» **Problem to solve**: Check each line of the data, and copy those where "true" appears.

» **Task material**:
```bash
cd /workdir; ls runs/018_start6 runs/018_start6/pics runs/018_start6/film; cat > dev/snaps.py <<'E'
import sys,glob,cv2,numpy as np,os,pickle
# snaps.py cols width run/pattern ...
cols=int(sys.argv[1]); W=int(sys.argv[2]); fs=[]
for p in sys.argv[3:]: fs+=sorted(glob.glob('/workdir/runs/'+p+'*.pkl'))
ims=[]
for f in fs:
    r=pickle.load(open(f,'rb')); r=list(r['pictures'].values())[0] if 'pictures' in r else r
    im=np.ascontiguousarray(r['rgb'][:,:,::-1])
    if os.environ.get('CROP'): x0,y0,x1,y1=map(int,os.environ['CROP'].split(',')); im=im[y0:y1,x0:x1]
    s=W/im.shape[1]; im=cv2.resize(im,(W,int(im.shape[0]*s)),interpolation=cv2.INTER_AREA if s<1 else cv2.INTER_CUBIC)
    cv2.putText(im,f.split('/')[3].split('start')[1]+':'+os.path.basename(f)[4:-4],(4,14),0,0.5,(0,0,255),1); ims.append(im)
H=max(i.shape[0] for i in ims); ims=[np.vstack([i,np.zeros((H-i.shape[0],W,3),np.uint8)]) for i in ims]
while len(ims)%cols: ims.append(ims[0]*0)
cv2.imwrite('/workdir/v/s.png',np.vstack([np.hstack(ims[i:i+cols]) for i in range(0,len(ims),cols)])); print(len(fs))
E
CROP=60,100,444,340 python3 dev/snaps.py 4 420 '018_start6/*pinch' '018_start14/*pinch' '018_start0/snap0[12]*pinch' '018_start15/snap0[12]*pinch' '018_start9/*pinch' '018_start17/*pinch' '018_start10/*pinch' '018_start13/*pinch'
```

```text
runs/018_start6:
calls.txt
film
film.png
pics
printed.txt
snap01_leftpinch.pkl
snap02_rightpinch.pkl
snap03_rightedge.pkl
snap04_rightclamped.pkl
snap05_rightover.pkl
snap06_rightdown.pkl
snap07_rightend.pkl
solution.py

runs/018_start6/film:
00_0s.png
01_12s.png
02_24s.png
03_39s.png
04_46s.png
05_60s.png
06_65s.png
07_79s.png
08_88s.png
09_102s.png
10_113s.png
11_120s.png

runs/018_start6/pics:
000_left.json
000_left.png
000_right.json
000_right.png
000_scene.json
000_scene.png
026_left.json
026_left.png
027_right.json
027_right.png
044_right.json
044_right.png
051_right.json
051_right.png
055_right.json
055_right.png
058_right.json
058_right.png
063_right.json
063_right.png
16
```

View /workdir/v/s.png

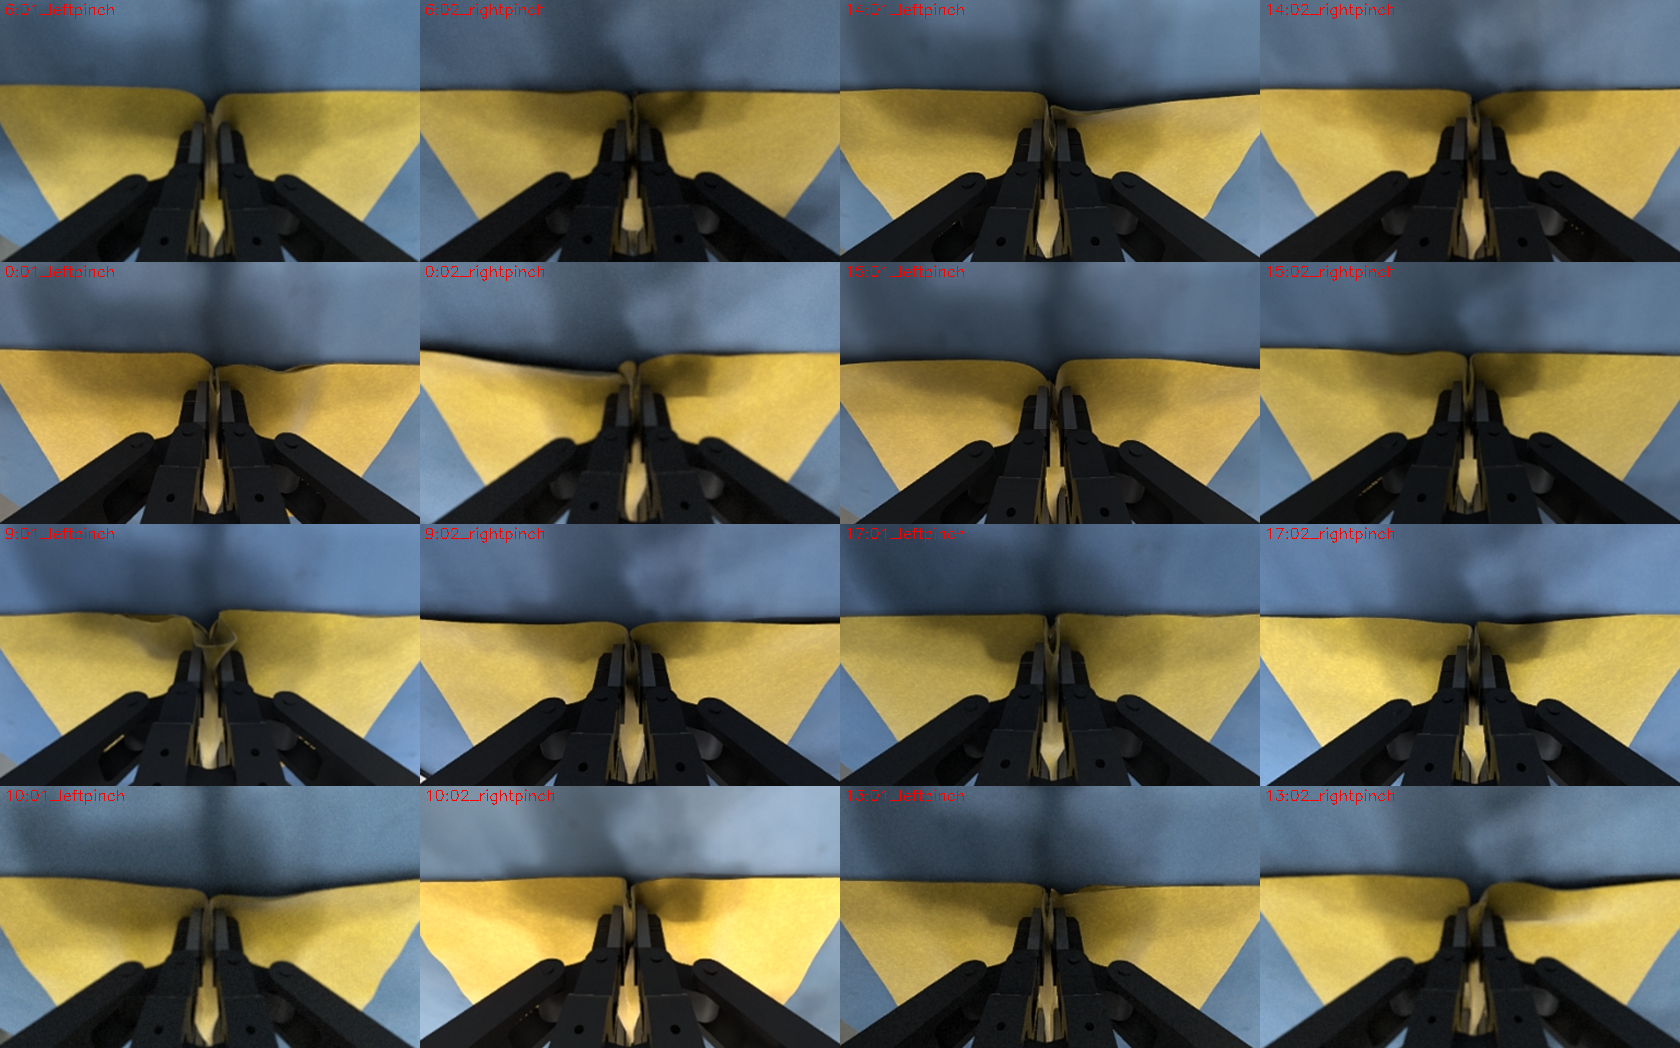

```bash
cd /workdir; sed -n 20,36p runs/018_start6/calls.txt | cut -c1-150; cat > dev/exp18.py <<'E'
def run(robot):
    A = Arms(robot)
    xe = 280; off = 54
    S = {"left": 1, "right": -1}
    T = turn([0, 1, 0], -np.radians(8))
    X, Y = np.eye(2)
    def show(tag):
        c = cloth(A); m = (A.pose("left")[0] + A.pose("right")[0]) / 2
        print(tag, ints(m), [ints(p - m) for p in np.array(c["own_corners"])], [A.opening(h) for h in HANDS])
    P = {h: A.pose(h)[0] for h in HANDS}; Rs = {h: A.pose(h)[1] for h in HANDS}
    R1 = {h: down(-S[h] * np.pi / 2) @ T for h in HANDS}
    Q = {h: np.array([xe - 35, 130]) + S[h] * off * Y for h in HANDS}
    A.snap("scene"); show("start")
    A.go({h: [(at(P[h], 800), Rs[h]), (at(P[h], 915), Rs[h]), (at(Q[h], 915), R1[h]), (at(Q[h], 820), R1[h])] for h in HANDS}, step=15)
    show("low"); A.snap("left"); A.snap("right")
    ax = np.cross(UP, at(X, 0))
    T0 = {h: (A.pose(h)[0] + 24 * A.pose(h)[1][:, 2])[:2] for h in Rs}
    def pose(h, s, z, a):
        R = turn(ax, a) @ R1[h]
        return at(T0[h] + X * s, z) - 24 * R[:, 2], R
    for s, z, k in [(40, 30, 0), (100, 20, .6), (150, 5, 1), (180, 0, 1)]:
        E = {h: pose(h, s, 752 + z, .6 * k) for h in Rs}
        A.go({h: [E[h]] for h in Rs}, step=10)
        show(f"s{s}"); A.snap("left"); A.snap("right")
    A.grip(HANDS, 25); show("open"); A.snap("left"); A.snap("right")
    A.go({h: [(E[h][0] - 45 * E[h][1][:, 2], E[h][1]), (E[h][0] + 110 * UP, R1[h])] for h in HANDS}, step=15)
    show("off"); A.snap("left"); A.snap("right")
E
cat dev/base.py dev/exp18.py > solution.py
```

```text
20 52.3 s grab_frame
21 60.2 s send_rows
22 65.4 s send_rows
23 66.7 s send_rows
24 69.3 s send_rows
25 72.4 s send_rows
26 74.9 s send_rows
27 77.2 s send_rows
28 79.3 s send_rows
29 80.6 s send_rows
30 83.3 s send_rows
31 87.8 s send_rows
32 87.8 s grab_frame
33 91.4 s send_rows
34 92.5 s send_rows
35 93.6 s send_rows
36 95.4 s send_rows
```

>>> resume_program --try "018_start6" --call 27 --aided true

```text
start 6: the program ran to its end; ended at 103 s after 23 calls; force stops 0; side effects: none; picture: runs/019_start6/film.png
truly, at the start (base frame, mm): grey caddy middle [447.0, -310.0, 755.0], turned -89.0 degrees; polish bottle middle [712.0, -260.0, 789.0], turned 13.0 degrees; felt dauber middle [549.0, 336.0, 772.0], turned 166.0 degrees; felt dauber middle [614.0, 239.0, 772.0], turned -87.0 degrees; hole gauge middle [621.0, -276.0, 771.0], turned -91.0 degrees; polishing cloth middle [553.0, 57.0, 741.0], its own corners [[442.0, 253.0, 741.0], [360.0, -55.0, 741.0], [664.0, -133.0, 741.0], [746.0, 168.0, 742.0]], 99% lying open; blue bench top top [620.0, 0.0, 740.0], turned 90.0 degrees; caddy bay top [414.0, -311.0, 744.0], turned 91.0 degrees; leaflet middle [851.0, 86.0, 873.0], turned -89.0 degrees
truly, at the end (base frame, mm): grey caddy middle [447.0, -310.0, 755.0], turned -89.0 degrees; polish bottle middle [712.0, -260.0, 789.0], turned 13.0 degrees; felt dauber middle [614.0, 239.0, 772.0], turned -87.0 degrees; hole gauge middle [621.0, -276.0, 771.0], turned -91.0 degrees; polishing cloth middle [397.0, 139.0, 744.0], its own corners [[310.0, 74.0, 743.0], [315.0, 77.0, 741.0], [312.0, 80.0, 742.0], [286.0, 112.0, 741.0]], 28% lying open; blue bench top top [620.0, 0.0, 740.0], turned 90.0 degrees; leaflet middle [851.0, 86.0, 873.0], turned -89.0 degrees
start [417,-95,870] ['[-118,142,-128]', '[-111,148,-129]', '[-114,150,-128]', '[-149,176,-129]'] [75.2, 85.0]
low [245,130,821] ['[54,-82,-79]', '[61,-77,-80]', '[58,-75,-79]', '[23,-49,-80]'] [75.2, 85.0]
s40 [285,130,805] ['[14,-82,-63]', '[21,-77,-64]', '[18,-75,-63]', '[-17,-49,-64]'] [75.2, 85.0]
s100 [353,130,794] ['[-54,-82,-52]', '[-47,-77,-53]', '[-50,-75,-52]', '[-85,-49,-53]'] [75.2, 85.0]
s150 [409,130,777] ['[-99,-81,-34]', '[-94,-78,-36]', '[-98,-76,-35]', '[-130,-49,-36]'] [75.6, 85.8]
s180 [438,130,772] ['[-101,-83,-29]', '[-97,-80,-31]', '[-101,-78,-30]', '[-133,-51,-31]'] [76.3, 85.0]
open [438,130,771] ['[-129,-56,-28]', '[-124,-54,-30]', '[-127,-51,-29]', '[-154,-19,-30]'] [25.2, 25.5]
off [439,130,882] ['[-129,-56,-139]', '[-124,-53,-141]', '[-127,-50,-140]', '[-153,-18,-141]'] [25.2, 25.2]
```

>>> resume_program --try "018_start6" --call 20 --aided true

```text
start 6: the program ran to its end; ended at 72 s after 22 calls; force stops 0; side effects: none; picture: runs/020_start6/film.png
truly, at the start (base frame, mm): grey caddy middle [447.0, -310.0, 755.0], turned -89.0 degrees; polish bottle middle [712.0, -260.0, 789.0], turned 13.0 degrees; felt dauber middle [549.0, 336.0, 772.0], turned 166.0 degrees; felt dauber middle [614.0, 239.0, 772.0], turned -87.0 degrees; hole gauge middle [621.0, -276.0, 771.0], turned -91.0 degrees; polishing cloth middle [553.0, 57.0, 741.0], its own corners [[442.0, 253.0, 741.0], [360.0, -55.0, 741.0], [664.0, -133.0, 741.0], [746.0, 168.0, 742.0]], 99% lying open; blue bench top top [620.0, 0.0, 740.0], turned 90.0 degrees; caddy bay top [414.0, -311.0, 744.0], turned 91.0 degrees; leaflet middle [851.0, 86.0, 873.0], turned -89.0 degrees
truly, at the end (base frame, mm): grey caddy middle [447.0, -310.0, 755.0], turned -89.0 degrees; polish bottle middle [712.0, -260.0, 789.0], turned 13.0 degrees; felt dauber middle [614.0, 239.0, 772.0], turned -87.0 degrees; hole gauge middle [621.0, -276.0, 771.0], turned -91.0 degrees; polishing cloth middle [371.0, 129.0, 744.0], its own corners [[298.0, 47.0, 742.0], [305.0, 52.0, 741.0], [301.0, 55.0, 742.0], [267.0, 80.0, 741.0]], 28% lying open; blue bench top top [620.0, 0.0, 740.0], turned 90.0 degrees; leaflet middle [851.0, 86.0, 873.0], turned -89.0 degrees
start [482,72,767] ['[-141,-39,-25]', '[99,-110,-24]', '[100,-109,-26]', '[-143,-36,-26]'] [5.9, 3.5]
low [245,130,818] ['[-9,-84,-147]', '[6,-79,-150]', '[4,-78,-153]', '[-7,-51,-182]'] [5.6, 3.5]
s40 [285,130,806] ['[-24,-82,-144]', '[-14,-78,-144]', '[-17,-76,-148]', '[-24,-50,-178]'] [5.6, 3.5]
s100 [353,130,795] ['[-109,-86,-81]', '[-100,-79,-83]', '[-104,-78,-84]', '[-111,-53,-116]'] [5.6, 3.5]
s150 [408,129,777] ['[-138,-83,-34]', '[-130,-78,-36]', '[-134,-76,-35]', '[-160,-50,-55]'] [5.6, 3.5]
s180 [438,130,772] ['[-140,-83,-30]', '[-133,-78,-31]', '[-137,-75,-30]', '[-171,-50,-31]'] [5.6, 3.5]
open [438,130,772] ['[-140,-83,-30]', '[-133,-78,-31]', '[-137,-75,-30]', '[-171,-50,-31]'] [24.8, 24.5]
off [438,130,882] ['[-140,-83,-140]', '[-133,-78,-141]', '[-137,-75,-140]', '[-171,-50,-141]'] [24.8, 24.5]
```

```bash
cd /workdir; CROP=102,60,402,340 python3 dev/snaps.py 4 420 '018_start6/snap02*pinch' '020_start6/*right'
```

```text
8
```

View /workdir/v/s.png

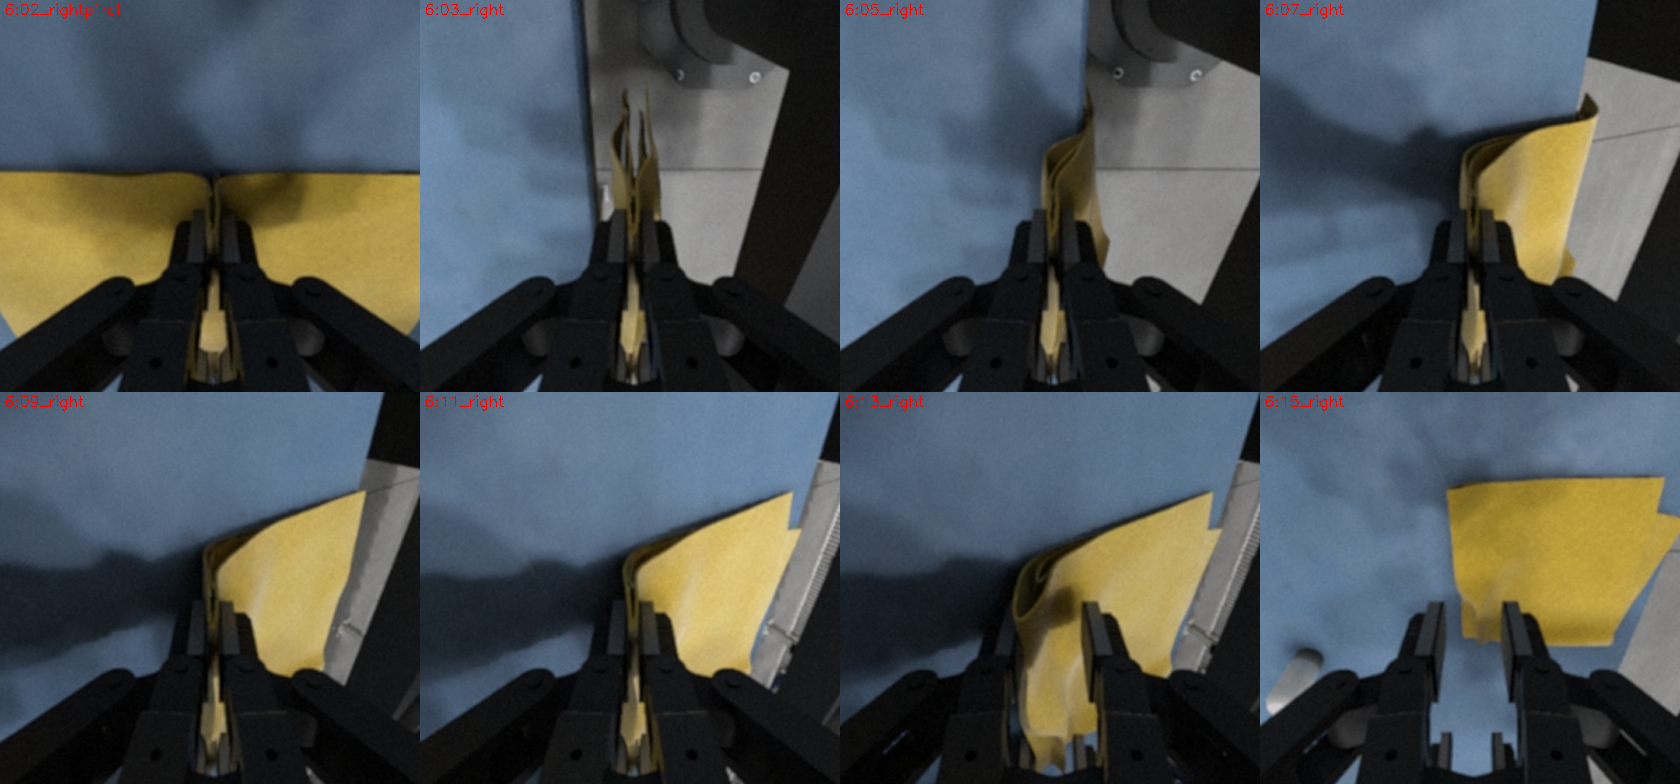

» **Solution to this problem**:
>>> resume_program --try "018_start6" --call 27 --aided true
>>> resume_program --try "018_start6" --call 20 --aided true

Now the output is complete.